The second really cool thing was that yesterday I had the exciting chance to go down to Hamline in St. Paul and hear my agent, Sarah Davies at Greenhouse Literary give a talk about taking a story from ordinary to extraordinary, a concept that anyone who reads the stories she writes on her blog knows she has a good handle on.  And then I got to meet her for the first time (she didn't recognize me right away--I am much taller in writing!), and I left all inspired and impressed and informed...couldn't stop smiling all evening.  :)  Here we are on the Hamline campus, shortly before D. and I sprang her from campus for a tiny jaunt to a Dunn Brothers Coffee shop and some nice conversation.
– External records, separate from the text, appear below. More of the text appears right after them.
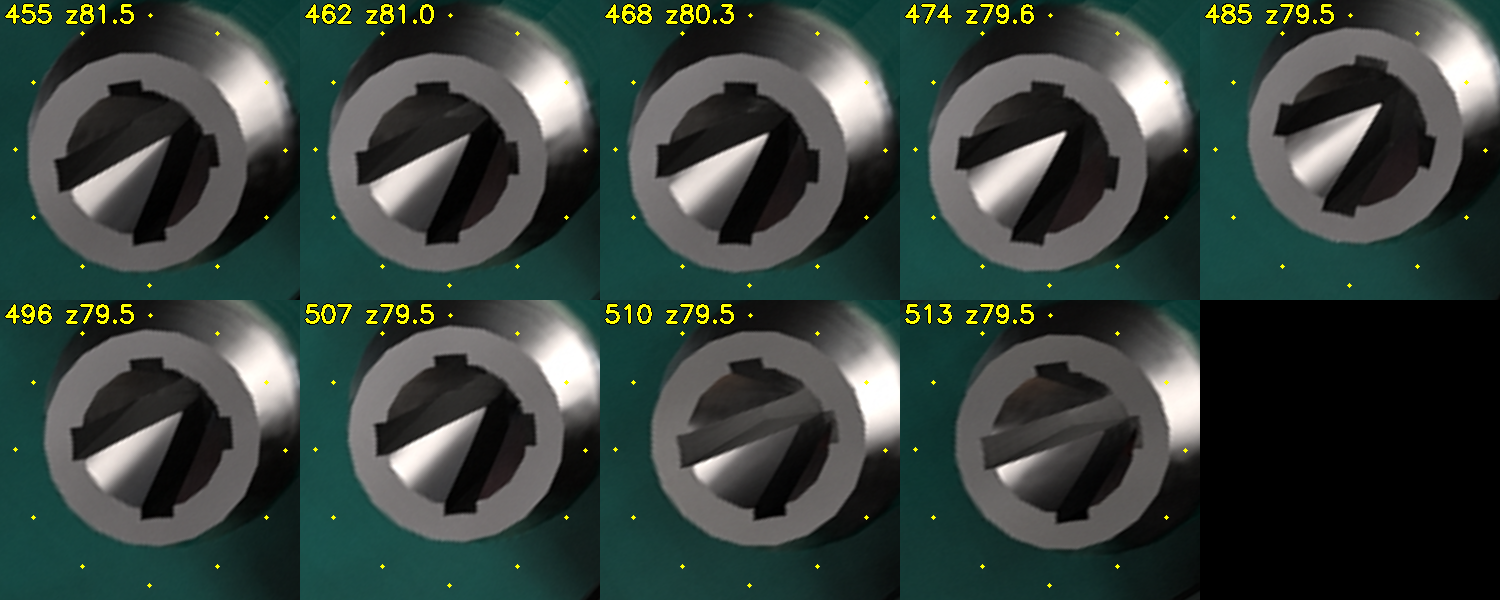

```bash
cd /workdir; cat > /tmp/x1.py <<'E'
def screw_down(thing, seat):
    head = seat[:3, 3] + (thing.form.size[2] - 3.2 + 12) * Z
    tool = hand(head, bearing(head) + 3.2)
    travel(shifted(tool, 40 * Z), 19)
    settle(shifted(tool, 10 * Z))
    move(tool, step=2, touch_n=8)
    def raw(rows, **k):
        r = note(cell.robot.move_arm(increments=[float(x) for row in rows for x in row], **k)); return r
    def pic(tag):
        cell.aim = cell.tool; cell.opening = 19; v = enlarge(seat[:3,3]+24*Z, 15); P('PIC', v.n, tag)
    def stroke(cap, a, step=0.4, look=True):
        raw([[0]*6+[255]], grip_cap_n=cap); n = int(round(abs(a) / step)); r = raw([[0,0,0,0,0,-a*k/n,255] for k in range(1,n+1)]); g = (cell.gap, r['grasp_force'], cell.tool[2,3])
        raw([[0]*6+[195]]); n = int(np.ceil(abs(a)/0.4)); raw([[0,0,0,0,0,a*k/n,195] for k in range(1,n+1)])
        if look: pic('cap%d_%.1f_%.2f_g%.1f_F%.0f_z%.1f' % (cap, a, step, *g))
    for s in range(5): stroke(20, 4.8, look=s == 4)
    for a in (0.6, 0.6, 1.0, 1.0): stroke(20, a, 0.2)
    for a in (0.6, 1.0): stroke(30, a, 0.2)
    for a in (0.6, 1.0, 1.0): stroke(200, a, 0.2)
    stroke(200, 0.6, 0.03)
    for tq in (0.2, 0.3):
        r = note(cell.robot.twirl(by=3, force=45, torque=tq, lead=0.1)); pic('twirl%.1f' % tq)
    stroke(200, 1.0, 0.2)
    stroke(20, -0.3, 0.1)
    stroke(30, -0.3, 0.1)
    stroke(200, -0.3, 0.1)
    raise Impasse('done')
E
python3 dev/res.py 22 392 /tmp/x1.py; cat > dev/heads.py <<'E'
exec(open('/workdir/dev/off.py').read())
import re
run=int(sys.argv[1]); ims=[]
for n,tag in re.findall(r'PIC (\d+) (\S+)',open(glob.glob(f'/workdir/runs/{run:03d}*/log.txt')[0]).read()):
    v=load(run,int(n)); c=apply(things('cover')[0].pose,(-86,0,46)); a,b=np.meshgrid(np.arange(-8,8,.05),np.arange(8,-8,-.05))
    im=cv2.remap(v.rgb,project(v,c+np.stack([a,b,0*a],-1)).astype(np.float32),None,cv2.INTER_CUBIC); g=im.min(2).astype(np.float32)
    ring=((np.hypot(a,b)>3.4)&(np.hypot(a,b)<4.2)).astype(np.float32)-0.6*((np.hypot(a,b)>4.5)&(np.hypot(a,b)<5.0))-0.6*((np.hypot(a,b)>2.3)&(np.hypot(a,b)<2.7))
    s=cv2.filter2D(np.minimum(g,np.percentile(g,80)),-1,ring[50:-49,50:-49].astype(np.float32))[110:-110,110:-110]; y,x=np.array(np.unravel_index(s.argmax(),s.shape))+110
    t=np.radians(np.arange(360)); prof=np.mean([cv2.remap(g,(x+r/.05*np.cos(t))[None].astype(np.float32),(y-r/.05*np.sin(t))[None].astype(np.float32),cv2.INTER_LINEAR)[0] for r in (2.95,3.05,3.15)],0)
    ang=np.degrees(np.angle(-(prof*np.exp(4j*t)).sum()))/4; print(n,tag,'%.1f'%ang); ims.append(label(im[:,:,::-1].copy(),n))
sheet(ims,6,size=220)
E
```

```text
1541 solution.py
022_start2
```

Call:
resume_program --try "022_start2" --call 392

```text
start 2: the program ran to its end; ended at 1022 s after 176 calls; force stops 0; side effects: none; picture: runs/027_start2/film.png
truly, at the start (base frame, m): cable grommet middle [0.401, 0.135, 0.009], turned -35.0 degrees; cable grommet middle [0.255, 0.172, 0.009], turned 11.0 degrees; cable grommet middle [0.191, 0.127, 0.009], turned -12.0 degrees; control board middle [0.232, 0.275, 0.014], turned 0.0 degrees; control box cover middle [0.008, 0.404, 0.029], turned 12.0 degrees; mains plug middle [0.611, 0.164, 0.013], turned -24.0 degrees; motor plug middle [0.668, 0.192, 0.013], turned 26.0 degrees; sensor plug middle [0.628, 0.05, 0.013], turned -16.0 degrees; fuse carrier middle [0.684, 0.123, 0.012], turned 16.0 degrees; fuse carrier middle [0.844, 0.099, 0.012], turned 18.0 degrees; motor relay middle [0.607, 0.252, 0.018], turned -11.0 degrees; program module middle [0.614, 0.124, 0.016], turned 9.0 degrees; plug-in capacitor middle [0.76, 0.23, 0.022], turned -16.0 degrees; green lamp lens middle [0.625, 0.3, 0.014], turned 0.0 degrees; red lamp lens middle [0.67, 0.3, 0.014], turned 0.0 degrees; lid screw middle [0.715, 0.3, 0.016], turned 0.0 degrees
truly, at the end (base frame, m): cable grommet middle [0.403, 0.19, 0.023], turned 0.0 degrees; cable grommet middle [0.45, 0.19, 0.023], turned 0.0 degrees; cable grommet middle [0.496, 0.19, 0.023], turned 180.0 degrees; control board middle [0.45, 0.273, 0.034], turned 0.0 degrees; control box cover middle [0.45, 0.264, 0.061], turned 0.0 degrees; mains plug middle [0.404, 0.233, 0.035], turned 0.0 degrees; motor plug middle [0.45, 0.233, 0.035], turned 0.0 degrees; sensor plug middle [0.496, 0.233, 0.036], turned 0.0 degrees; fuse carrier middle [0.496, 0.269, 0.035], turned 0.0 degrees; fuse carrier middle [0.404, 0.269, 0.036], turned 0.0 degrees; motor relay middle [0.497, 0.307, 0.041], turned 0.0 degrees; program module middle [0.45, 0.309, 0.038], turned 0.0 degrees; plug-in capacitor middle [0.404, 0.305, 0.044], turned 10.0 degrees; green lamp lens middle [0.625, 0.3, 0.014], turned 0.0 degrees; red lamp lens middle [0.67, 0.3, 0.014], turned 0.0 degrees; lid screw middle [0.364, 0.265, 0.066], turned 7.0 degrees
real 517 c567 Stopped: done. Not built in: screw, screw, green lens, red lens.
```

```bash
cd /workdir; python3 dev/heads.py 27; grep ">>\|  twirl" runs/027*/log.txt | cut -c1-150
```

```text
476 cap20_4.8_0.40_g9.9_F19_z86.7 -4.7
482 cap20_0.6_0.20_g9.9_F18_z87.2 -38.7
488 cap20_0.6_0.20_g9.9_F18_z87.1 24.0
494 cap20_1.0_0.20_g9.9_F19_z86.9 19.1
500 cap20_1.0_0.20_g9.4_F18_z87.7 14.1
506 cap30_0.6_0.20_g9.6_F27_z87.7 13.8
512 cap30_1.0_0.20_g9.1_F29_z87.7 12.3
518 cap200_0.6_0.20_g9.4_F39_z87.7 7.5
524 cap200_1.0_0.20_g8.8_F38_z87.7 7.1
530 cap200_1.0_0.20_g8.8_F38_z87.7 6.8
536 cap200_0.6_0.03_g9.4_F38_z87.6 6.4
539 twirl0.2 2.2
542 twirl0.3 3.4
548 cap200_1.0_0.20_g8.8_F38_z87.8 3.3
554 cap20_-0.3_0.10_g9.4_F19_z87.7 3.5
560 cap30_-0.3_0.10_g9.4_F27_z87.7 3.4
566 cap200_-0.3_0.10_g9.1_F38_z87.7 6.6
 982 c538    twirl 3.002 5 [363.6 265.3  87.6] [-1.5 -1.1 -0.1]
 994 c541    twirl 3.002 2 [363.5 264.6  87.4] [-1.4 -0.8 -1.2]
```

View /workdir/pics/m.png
Thanks, Sarah, and I hope next time you make it to Minnesota, you can see a little bit more of our awesome state!

Friday, July 1, 2011

a brief word from the bickering boys...

Coming home from daycare, my children got into a knock-down, screaming fight about...the EXACT number of shady spots in our front yard.
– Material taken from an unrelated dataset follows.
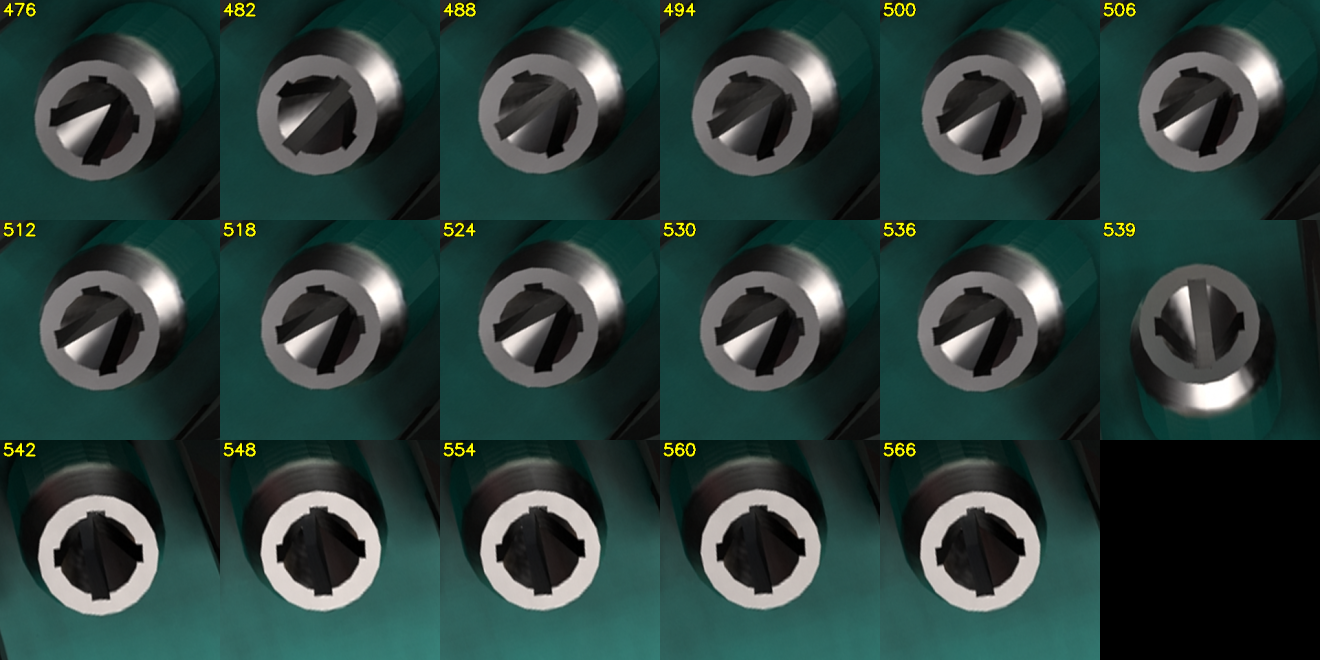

Jabber (screaming): NAME the third one! NAME IT.
Monkey (screaming back): I'LL SHOW YOU WHEN WE GET THERE!
J (inhuman growl of rage): NAAAAAAME IT.
M: I'LL SHOW YOU WHEN WE GET THERE!
J: I DON'T BELIEVE YOU THERE ARE ONLY TWO SHADY SPOTS TWO SHADY SPOTS TWO SHADY SPOTS
M: THREE SHADY SPOTS THREE SHADY SPOTS THREE SHADY SPOTS
elissa: (explodes*) WHO THE HELL CARES IS THIS REALLY WORTH SCREAMING ABOUT I JUST FREAKING PICKED YOU UP FROM A MORNING AT DAYCARE AND I AM SUPPOSED TO BE FEELING FOND AND LOVING FEELINGS ABOUT MY LONG-LOST CHILDREN BUT RIGHT NOW I AM NOT FEELING THOSE FEELINGS AND I DO NOT CARE ONE FREAKING BIT HOW MANY SHADY SPOTS ARE IN THE FRONT YARD SO NO MORE TALKING NOT ONE WORD UNTIL WE GET HOME. GOT IT????
(long quiet pause)
M: Until we get home?
elissa: Be quiet.
M: Until we get home?
M: Until we get home, Mama, and then we can talk?
M: Mom? MOM. Until we get home?
J: MONKEY'S TALKING!
M: BROTHER'S BREATHING!
J: I HAVE TO BREATHE! IT'S HOW I STAY ALIVE! IF YOU DON'T BREATHE THEN YOU DIE!
M: BROTHER'S YELLING!
elissa: BE QUIET.
(quiet pause; we pull up at curb outside of house)
M: (pointing them out) one. two. three. four. four shady spots.
J: (shrugging amiably) Huh. There ARE four shady spots. YESSSS!

*I know, I know.  Mom of the freaking year I am not.